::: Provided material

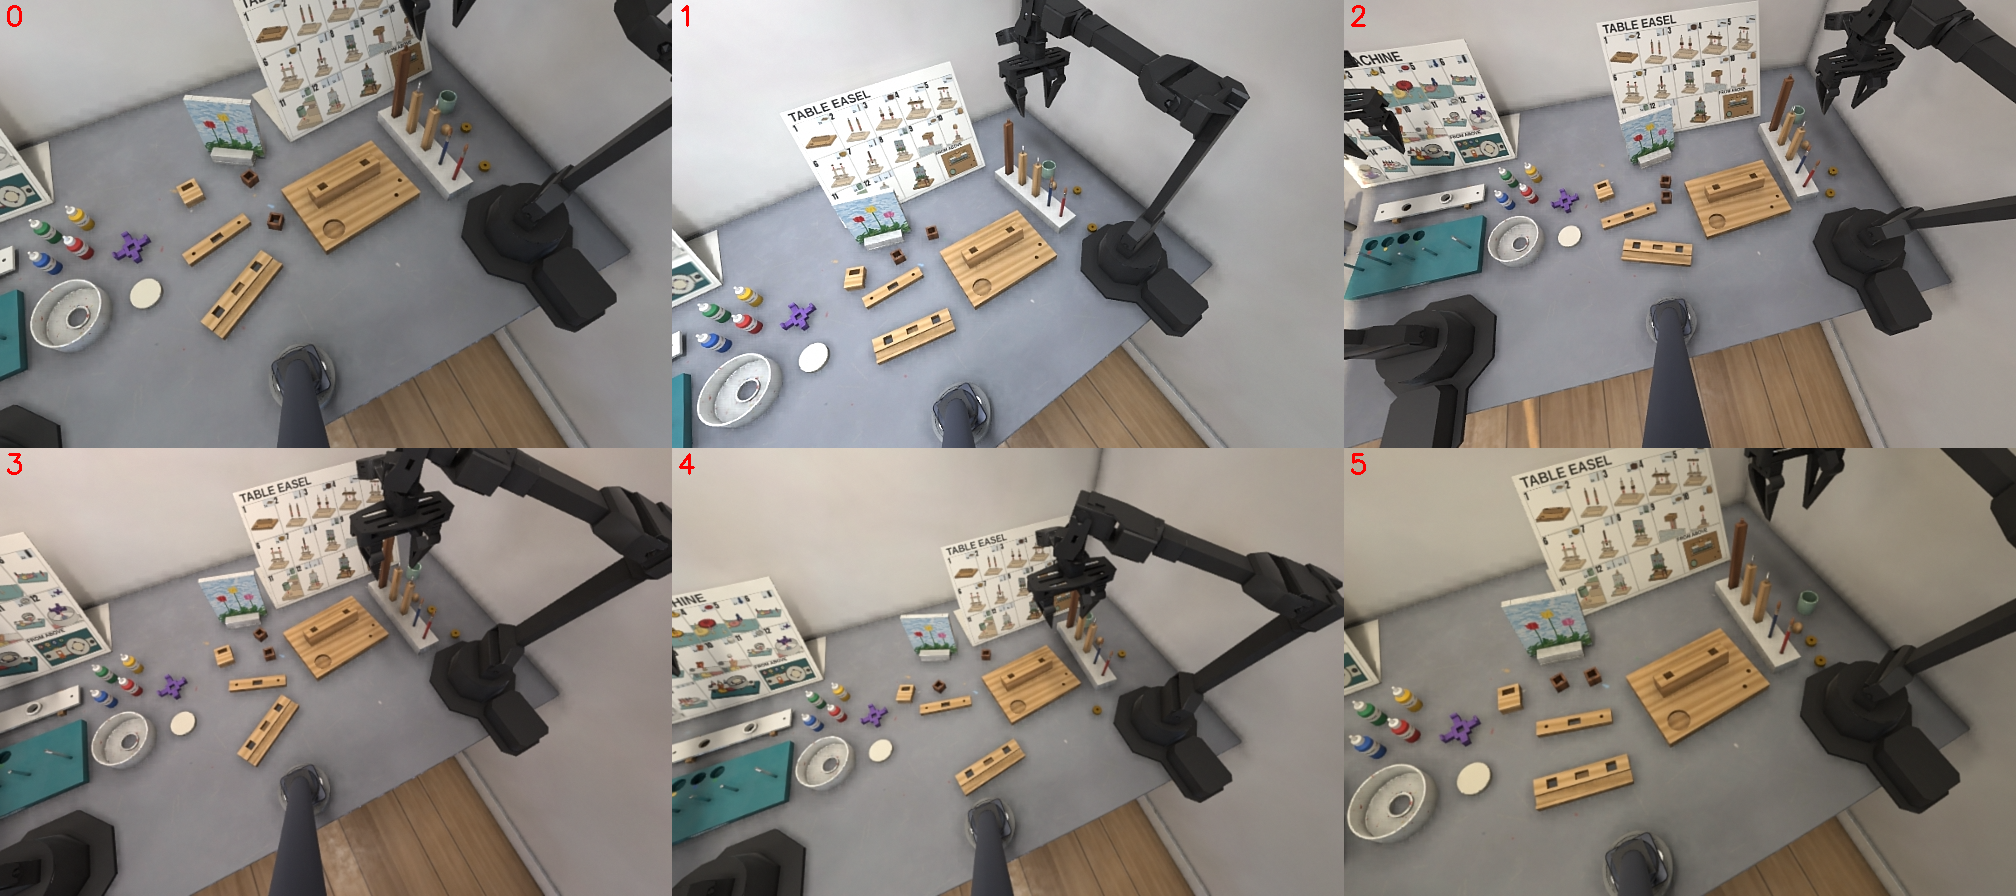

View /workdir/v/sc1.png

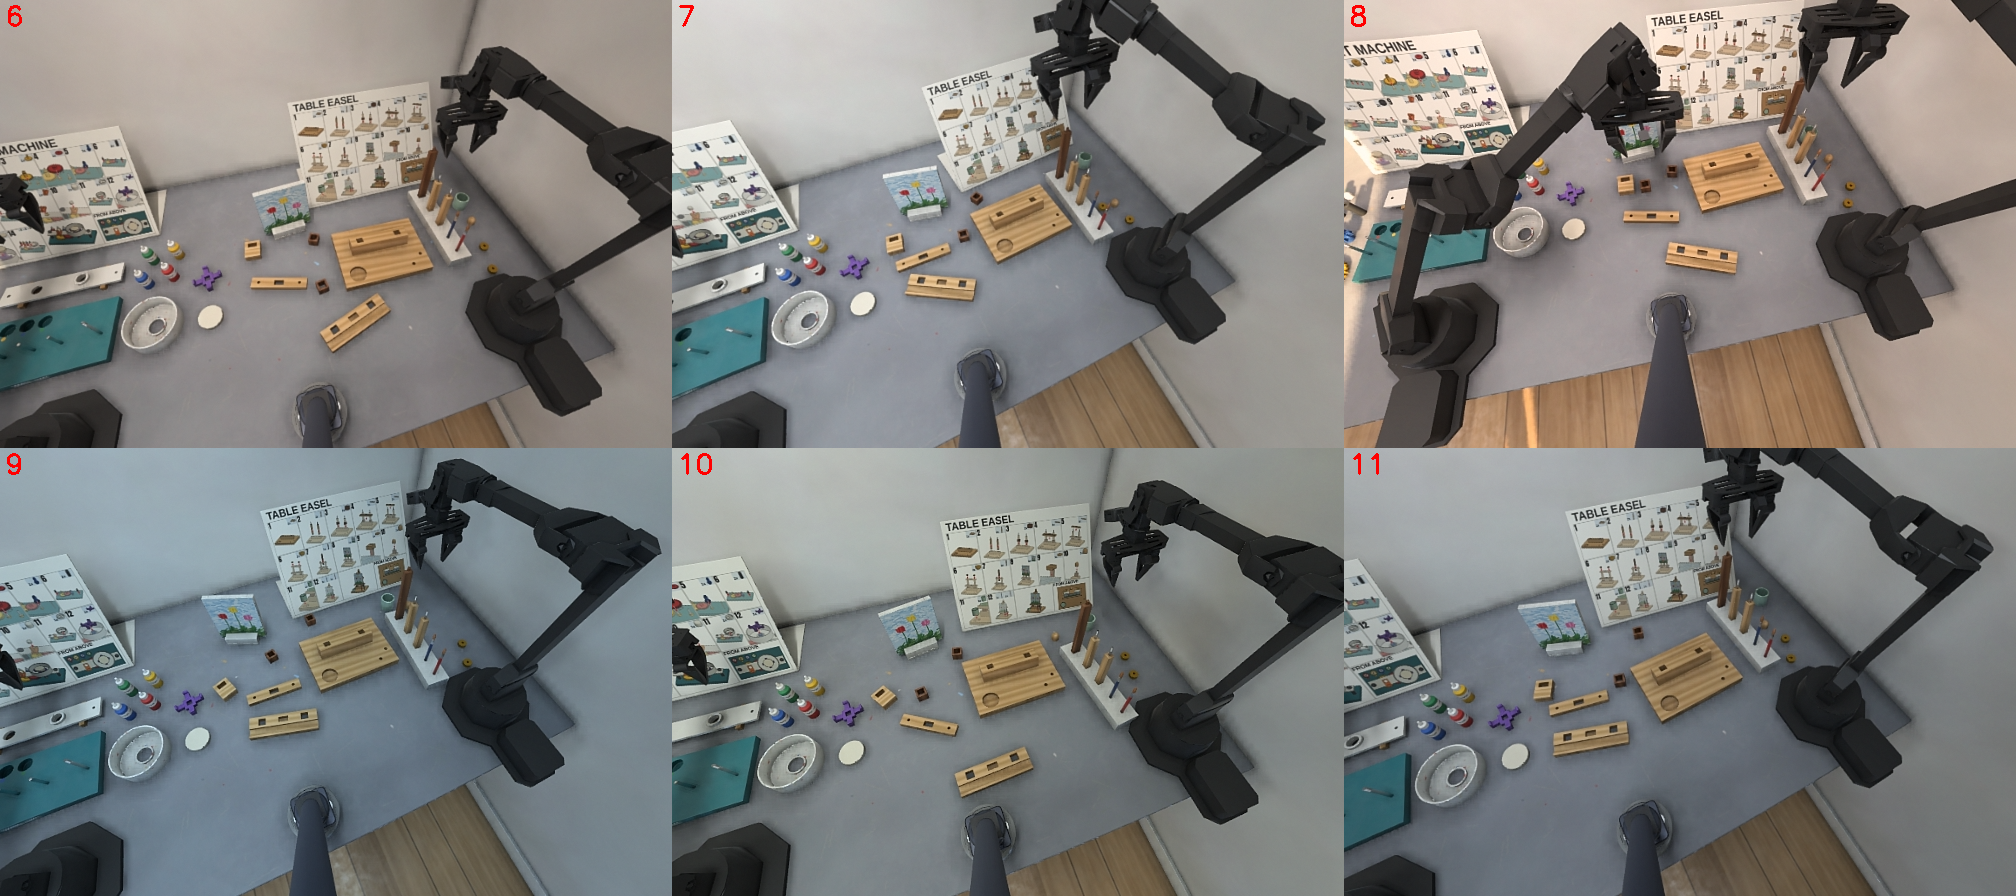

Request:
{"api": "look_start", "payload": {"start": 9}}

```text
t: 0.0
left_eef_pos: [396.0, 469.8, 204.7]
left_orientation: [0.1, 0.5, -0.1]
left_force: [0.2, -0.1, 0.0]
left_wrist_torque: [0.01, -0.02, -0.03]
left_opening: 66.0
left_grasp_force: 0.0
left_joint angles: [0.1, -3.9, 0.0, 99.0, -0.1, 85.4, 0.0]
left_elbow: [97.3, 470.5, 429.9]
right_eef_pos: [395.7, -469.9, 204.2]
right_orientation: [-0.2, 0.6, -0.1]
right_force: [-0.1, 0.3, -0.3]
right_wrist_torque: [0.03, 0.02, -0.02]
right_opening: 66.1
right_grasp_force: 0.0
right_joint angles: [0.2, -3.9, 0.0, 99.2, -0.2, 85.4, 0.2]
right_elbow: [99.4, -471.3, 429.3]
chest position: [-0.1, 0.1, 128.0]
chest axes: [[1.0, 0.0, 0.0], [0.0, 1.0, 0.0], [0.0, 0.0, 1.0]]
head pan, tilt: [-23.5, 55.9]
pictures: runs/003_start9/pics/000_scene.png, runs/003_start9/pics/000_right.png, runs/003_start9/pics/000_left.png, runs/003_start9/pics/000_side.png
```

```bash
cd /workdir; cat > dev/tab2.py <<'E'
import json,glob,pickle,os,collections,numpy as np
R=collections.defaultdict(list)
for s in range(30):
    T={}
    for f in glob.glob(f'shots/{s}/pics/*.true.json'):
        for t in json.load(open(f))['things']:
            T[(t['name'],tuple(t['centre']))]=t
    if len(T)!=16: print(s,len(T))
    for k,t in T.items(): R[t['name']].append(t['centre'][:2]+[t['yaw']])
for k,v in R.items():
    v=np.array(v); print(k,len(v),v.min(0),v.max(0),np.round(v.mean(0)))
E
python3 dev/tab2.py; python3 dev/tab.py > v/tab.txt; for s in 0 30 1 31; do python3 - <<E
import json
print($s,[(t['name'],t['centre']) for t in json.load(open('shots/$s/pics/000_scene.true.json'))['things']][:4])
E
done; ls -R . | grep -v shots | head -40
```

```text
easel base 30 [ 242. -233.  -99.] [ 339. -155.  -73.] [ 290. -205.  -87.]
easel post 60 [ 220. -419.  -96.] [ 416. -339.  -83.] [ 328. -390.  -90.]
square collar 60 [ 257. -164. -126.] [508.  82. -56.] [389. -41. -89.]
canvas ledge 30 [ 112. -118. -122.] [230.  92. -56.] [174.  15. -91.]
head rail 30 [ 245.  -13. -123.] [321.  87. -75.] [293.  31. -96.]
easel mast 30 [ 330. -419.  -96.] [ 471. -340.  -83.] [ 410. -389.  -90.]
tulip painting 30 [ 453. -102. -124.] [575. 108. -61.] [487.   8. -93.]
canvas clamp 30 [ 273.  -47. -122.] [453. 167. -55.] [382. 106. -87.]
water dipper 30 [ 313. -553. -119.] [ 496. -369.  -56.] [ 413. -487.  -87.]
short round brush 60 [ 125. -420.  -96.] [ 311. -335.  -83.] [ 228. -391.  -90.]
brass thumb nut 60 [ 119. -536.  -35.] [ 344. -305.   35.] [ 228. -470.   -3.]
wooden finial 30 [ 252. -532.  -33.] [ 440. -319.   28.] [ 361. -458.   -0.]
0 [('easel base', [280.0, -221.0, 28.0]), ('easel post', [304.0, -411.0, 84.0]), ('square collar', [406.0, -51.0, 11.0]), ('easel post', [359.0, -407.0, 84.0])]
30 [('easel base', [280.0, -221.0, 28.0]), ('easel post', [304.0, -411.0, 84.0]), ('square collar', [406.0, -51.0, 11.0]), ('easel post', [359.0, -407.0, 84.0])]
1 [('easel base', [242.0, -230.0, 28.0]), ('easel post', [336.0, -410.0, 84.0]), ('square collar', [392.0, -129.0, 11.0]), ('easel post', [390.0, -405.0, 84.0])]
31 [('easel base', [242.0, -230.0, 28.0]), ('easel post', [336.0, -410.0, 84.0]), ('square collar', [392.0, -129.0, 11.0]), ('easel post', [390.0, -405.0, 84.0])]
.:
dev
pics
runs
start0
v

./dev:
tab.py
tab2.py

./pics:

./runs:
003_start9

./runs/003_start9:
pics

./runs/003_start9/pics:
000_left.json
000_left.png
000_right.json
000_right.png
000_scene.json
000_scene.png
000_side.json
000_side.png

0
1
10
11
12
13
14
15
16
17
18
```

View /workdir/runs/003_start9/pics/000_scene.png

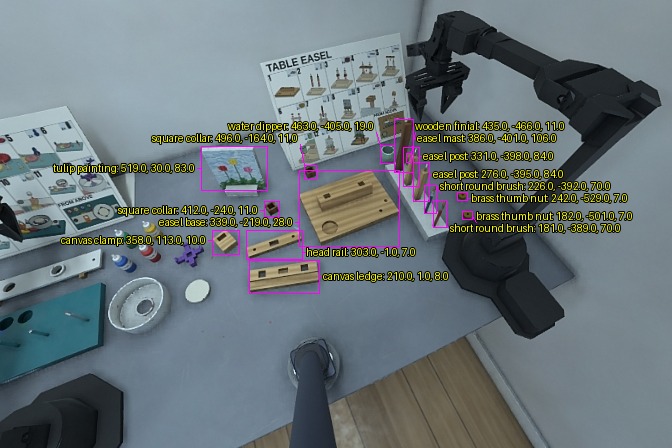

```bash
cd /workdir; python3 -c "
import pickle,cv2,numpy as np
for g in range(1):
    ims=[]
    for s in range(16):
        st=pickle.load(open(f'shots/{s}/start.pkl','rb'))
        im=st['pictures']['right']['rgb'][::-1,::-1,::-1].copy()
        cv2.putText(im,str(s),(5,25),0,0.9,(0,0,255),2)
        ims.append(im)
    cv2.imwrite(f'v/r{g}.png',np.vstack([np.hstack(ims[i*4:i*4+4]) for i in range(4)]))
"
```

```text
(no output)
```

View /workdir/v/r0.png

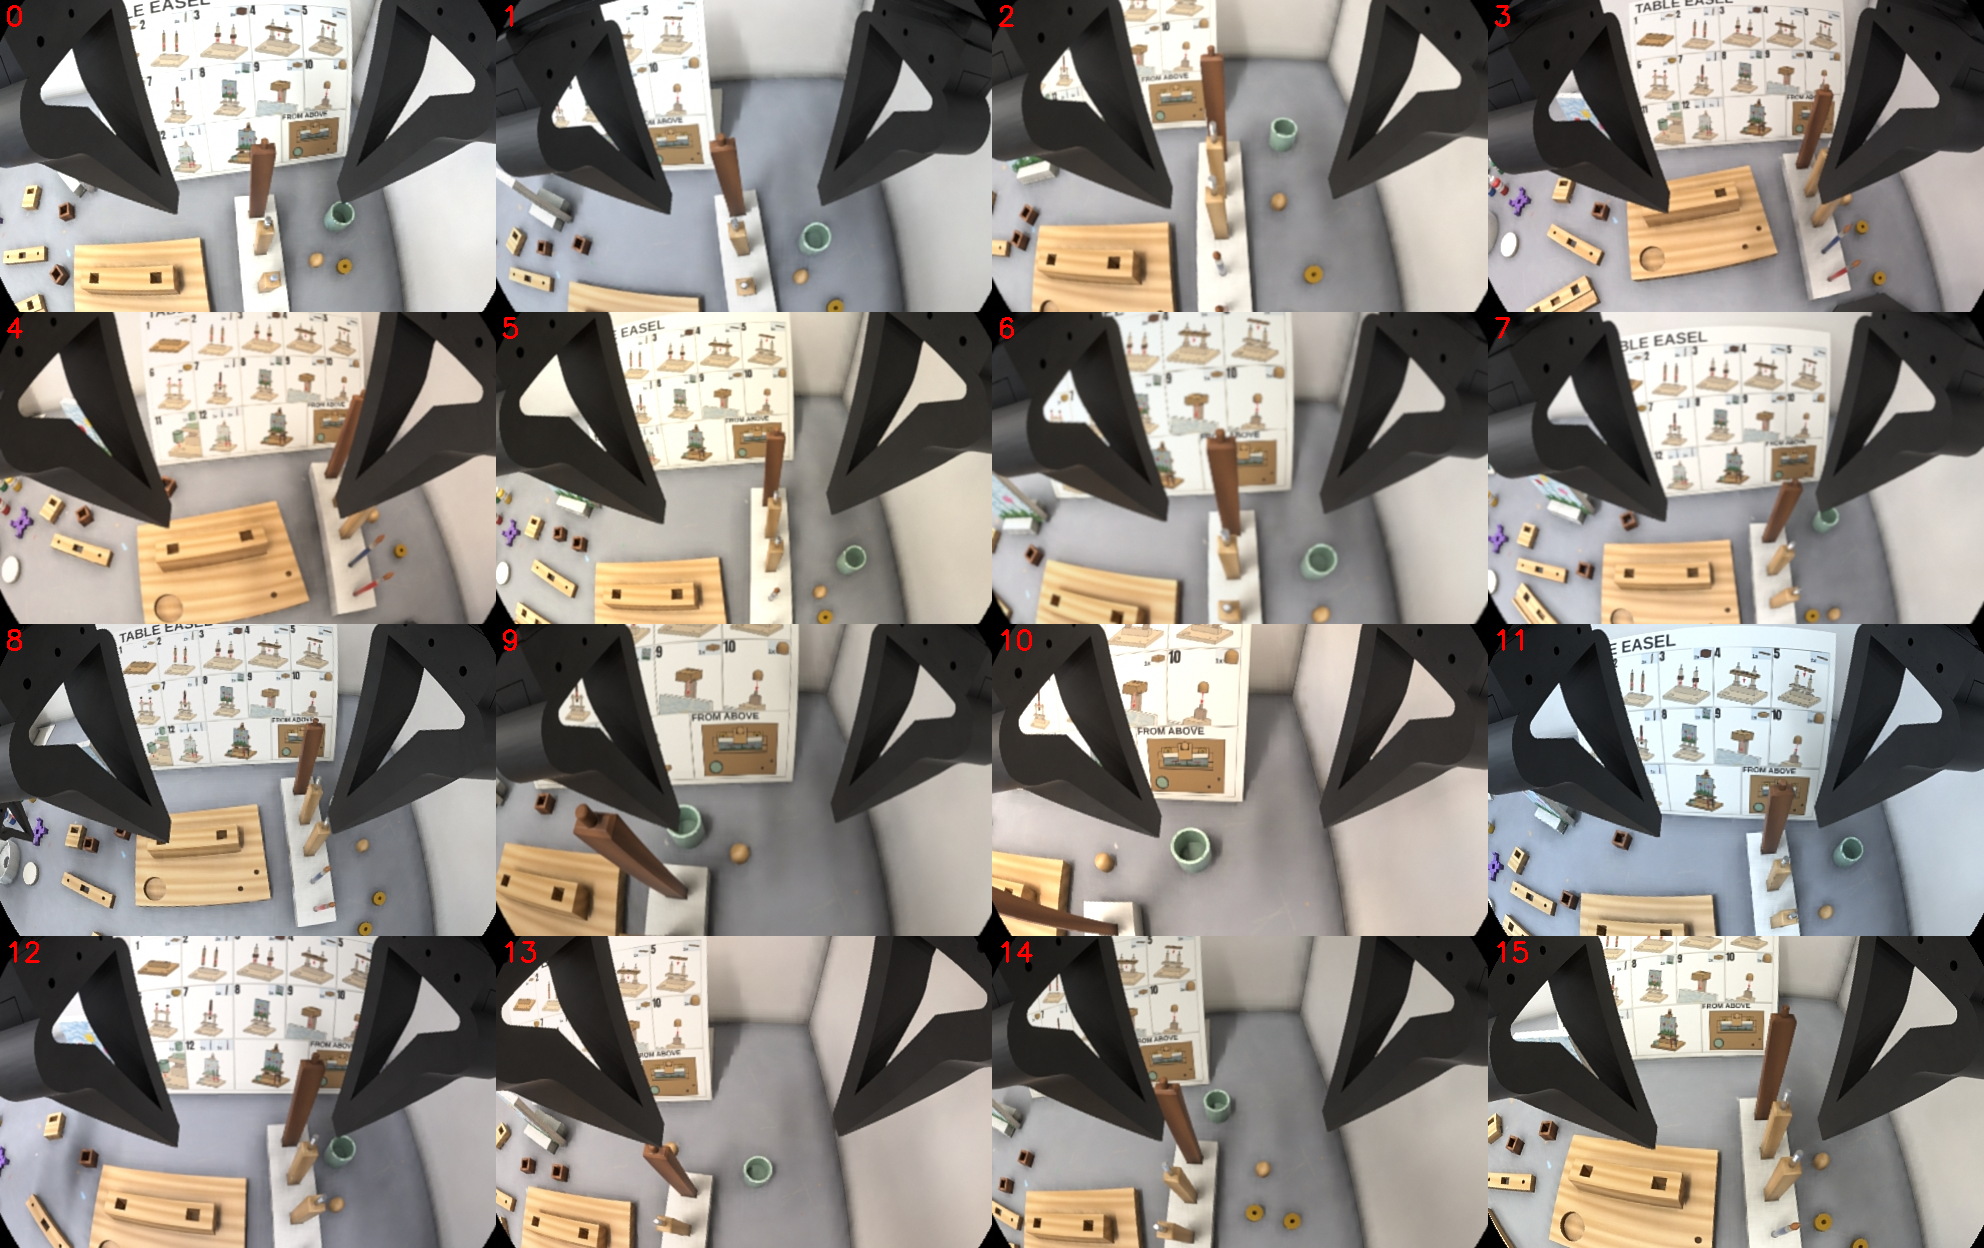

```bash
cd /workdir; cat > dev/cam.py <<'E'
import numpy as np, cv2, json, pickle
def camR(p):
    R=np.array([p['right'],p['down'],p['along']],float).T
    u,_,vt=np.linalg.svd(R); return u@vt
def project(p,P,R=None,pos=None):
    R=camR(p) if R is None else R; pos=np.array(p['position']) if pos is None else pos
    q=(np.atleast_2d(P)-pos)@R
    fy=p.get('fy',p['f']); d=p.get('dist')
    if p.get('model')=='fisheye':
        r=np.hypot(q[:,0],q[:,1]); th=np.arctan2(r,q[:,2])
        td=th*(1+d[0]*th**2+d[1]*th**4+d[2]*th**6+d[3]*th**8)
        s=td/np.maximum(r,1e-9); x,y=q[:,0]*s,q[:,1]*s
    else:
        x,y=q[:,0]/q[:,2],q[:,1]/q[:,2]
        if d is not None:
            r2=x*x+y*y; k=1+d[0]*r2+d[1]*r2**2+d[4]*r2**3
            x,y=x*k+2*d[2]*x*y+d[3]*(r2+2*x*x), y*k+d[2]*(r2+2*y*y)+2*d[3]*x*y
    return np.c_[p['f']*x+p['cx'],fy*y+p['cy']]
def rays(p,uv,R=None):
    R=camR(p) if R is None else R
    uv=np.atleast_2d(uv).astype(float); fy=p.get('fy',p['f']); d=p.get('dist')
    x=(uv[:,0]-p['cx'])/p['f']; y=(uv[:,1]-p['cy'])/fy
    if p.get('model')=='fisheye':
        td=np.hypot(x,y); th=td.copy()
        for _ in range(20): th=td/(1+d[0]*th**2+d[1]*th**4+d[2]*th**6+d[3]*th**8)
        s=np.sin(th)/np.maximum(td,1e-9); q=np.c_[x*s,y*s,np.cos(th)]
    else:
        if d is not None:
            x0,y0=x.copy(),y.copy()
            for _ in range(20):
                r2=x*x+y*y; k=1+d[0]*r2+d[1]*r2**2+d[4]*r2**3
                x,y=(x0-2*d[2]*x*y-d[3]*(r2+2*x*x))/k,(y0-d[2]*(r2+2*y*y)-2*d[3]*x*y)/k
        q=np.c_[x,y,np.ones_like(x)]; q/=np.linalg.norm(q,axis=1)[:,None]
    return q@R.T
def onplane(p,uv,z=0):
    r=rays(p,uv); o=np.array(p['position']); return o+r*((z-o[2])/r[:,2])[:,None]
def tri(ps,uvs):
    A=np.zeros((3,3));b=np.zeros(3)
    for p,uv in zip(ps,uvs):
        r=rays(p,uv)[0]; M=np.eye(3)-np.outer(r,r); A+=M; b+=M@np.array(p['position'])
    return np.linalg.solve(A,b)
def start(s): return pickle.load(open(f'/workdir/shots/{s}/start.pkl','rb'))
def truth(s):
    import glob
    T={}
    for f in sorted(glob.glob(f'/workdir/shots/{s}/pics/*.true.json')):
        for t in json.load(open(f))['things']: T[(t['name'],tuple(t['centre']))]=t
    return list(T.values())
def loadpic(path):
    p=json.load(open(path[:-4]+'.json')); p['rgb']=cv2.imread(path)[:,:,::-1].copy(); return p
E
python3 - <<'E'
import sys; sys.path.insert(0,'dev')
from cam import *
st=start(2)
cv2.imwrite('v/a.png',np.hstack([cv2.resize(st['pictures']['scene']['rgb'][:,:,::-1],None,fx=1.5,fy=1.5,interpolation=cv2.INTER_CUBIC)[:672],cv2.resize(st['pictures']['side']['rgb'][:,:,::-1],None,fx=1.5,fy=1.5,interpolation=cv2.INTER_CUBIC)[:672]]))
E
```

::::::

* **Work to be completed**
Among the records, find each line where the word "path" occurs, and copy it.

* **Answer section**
def loadpic(path):
    p=json.load(open(path[:-4]+'.json')); p['rgb']=cv2.imread(path)[:,:,::-1].copy(); return p
import sys; sys.path.insert(0,'dev')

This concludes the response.